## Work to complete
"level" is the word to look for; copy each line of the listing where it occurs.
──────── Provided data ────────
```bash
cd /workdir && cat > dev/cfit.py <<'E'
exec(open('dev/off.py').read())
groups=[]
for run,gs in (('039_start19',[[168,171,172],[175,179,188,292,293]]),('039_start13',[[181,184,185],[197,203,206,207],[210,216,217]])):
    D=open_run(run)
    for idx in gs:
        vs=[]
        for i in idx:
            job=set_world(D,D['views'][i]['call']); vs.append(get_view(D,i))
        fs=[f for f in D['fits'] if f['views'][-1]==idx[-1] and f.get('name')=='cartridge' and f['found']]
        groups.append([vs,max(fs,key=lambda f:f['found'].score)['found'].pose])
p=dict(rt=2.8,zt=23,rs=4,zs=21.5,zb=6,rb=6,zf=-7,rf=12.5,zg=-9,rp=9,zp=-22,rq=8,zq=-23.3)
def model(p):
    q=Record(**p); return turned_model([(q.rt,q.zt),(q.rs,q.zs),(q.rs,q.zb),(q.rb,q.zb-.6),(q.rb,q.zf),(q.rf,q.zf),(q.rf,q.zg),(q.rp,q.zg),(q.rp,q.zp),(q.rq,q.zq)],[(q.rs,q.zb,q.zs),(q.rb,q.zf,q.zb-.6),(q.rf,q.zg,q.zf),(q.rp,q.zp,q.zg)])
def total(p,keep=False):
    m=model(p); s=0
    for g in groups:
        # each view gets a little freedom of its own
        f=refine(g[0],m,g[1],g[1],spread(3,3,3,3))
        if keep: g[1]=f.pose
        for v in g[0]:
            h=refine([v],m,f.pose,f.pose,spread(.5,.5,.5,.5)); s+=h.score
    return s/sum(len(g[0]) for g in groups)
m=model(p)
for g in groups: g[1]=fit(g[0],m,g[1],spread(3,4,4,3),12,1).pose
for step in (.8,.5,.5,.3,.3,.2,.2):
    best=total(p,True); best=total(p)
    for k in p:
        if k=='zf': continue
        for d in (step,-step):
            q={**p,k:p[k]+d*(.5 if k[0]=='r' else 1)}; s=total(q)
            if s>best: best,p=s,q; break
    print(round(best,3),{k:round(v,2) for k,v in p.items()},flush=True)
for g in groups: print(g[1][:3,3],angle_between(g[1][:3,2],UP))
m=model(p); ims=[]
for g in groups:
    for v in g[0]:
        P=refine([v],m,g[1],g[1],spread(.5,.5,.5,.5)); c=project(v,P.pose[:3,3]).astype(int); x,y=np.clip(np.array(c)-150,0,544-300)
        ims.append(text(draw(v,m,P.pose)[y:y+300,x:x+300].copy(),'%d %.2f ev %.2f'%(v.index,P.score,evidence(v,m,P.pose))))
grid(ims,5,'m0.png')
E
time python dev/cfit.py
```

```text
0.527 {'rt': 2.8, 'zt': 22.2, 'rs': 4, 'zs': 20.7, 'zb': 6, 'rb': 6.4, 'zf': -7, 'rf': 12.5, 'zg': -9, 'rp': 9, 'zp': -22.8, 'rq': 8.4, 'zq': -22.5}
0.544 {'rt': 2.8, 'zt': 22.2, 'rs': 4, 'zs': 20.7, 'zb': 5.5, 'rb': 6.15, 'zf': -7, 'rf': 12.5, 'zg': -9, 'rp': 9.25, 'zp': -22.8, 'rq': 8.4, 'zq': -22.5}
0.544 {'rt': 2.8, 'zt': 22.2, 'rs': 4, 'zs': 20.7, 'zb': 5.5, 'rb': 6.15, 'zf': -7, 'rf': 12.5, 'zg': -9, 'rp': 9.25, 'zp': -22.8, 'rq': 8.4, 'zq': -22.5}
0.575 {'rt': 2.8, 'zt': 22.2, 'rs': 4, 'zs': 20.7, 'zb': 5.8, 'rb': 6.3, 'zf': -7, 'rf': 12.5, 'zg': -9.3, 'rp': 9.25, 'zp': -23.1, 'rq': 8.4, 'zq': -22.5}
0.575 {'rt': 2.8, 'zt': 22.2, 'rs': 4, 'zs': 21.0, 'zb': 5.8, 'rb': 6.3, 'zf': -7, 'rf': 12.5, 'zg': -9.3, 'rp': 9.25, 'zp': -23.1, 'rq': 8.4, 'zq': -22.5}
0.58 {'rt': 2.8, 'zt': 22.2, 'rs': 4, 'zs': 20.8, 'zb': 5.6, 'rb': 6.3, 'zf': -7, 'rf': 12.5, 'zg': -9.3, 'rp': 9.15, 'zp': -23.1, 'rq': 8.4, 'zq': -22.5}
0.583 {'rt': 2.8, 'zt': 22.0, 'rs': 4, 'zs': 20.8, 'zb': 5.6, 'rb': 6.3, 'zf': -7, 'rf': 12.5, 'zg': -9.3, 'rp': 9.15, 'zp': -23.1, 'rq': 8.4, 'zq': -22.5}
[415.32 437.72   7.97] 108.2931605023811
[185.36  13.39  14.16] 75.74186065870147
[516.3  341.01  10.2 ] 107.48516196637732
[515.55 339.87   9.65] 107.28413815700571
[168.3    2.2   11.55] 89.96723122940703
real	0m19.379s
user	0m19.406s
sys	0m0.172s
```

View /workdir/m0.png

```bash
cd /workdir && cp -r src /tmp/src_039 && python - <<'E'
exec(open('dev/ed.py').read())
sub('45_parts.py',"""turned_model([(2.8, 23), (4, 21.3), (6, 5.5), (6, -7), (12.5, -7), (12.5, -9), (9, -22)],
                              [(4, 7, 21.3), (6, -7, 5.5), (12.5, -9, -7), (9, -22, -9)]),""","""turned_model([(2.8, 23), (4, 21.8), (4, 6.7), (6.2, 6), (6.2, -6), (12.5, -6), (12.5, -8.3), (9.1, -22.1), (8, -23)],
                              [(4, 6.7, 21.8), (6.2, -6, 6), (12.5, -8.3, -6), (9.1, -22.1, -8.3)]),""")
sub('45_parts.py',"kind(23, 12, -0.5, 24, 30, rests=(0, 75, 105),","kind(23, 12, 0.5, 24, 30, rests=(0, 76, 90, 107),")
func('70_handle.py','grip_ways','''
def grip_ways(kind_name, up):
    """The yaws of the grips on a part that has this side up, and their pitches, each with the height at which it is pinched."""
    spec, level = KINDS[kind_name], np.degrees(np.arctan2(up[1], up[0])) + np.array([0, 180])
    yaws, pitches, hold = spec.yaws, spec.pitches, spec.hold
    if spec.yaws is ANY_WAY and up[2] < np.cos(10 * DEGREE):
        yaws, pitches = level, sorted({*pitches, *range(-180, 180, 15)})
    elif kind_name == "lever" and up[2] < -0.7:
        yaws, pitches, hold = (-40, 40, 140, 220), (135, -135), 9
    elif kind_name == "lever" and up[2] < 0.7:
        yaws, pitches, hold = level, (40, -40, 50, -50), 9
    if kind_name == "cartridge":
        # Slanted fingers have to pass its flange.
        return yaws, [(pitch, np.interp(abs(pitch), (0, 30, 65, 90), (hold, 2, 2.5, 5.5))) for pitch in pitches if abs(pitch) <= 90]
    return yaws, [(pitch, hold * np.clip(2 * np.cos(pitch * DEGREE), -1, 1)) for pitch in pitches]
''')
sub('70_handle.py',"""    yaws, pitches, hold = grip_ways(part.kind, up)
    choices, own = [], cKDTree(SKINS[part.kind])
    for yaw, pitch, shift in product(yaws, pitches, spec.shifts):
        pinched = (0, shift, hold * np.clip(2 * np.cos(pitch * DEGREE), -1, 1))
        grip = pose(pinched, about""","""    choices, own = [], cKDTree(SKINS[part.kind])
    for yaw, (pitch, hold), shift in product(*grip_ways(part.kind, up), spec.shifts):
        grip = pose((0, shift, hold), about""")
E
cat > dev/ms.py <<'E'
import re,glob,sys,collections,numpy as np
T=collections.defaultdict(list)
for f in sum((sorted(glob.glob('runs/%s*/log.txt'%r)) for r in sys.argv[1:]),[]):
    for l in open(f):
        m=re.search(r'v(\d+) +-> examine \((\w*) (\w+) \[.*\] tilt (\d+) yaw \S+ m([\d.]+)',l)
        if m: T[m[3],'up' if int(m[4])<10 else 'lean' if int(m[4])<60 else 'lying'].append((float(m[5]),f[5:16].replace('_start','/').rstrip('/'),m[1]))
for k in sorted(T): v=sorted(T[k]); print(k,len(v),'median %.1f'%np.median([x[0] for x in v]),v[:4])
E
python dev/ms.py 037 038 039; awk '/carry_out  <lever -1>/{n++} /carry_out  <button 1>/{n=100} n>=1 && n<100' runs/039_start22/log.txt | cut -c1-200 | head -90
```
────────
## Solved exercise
    spec, level = KINDS[kind_name], np.degrees(np.arctan2(up[1], up[0])) + np.array([0, 180])
        yaws, pitches = level, sorted({*pitches, *range(-180, 180, 15)})
        yaws, pitches, hold = level, (40, -40, 50, -50), 9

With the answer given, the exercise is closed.